Building materials: The building materials comprising of cement, tiles and ply are expected to report 10 per cent q-o-q sales and 12 per cent q-o-q net profit growth for the quarter. Volumes are expected to grow by 6-7 per cent y-o-y. Improved realisations are expected to ease the EBITDA margins. The listed players in the tile industry will benefit from easing pricing pressure in the industry. The wood industry continues to face weak demand, higher raw material costs and over-capacities.

Infrastructure: Infrastructure companies are expected to report 16 per cent y-o-y sales growth, though net profits should remain under pressure. The un-executable order book is still higher due to muted land acquisition progress.

Capital goods: Revenue of capital goods companies is expected to increase by 13 per cent y-o-y. The government continues to drive the capex while private sector participation is still muted. PAT growth is expected to be at around 12 per cent on the back of healthy revenue growth.
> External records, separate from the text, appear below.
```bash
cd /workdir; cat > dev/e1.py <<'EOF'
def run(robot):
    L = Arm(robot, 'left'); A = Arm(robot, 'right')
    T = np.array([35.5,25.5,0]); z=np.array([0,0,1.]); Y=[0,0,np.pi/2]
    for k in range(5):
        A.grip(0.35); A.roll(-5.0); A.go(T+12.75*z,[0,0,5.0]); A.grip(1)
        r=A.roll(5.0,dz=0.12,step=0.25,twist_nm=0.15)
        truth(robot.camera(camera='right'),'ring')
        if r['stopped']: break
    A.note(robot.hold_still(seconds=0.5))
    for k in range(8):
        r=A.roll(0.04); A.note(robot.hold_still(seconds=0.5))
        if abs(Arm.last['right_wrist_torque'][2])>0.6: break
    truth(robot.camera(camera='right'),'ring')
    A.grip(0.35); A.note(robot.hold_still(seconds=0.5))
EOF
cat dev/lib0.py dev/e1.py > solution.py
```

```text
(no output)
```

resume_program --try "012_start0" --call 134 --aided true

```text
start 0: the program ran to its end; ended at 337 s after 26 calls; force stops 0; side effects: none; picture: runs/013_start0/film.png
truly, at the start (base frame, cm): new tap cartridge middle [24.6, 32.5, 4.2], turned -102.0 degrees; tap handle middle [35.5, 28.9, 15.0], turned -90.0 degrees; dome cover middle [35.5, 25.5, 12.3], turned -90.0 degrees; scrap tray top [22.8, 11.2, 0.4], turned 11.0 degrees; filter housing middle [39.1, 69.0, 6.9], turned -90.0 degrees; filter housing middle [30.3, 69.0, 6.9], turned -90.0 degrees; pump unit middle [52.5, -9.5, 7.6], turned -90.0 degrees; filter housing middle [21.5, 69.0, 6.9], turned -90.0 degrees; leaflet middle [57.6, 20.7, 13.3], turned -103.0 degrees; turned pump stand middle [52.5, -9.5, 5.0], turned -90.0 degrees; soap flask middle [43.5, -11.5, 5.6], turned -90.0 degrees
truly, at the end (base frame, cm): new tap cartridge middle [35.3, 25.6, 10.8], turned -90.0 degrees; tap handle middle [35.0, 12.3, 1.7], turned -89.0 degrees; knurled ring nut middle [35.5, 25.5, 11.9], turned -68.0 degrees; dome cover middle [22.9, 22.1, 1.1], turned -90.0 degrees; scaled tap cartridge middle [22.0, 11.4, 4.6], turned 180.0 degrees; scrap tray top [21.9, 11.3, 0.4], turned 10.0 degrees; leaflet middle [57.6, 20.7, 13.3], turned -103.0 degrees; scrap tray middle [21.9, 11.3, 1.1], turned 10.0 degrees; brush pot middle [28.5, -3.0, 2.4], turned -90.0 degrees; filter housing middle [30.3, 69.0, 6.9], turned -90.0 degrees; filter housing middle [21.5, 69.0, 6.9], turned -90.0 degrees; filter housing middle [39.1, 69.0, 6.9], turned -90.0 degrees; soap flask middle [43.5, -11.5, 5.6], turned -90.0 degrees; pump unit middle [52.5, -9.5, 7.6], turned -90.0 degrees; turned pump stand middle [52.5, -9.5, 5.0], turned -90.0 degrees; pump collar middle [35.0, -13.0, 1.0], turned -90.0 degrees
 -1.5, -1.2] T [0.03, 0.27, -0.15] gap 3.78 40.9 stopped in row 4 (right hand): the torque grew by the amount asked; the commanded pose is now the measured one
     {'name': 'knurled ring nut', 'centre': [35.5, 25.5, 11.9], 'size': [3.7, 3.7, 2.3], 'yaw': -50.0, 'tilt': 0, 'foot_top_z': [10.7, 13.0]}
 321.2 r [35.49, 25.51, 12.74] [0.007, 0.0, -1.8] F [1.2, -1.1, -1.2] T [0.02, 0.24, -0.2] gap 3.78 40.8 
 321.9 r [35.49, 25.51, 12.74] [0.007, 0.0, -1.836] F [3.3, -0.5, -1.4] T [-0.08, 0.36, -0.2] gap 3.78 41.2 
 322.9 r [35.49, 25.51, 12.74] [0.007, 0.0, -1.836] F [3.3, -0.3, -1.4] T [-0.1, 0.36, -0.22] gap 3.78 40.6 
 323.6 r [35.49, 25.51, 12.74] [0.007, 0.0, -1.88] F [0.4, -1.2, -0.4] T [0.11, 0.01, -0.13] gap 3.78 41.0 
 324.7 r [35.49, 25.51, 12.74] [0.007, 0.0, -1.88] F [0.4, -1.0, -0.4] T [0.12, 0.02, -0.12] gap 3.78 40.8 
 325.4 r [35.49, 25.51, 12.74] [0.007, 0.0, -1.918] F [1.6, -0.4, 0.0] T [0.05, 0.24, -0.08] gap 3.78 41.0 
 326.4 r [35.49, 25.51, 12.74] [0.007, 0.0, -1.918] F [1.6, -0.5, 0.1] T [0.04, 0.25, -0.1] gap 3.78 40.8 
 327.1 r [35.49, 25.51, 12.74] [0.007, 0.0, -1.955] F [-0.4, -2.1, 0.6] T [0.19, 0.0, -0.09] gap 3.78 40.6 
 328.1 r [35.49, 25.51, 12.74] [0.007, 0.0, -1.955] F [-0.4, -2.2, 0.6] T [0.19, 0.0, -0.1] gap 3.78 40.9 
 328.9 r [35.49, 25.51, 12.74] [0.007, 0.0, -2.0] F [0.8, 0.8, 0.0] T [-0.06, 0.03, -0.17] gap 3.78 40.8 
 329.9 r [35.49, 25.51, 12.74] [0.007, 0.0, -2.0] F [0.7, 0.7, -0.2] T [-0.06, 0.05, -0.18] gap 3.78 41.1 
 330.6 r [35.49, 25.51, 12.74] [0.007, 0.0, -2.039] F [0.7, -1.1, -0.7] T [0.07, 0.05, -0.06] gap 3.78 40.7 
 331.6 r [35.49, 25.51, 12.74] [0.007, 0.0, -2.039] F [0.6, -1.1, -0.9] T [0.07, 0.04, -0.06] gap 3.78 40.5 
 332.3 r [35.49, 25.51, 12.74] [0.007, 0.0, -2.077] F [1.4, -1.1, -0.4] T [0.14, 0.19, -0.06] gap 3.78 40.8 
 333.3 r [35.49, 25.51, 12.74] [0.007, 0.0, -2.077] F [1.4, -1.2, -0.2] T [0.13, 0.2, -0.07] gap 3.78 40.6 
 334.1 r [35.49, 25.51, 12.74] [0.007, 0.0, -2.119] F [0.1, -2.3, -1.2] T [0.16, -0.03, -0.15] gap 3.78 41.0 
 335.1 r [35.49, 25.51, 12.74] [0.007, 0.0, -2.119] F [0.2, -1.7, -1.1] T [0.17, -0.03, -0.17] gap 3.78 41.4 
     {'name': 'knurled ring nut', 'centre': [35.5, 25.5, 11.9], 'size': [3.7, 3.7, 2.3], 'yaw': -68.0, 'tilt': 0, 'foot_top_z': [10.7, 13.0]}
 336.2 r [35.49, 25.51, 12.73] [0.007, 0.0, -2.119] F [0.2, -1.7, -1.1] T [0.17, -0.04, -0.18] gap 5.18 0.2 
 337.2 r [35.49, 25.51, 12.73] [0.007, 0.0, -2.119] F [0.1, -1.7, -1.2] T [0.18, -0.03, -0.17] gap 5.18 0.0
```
Pharmaceuticals: The NFAL's pharma sphere may witness a small growth in sales in this quarter, while the PAT might witness a 1 per cent de-growth on a y-o-y basis due to the pricing pressures in the last couple of years on account of high competition. "US will report decent numbers in the coming quarters and expect India business to normalise in FY19 post-disruption in FY18 due to GST implementation," says Narnolia Financial Advisors.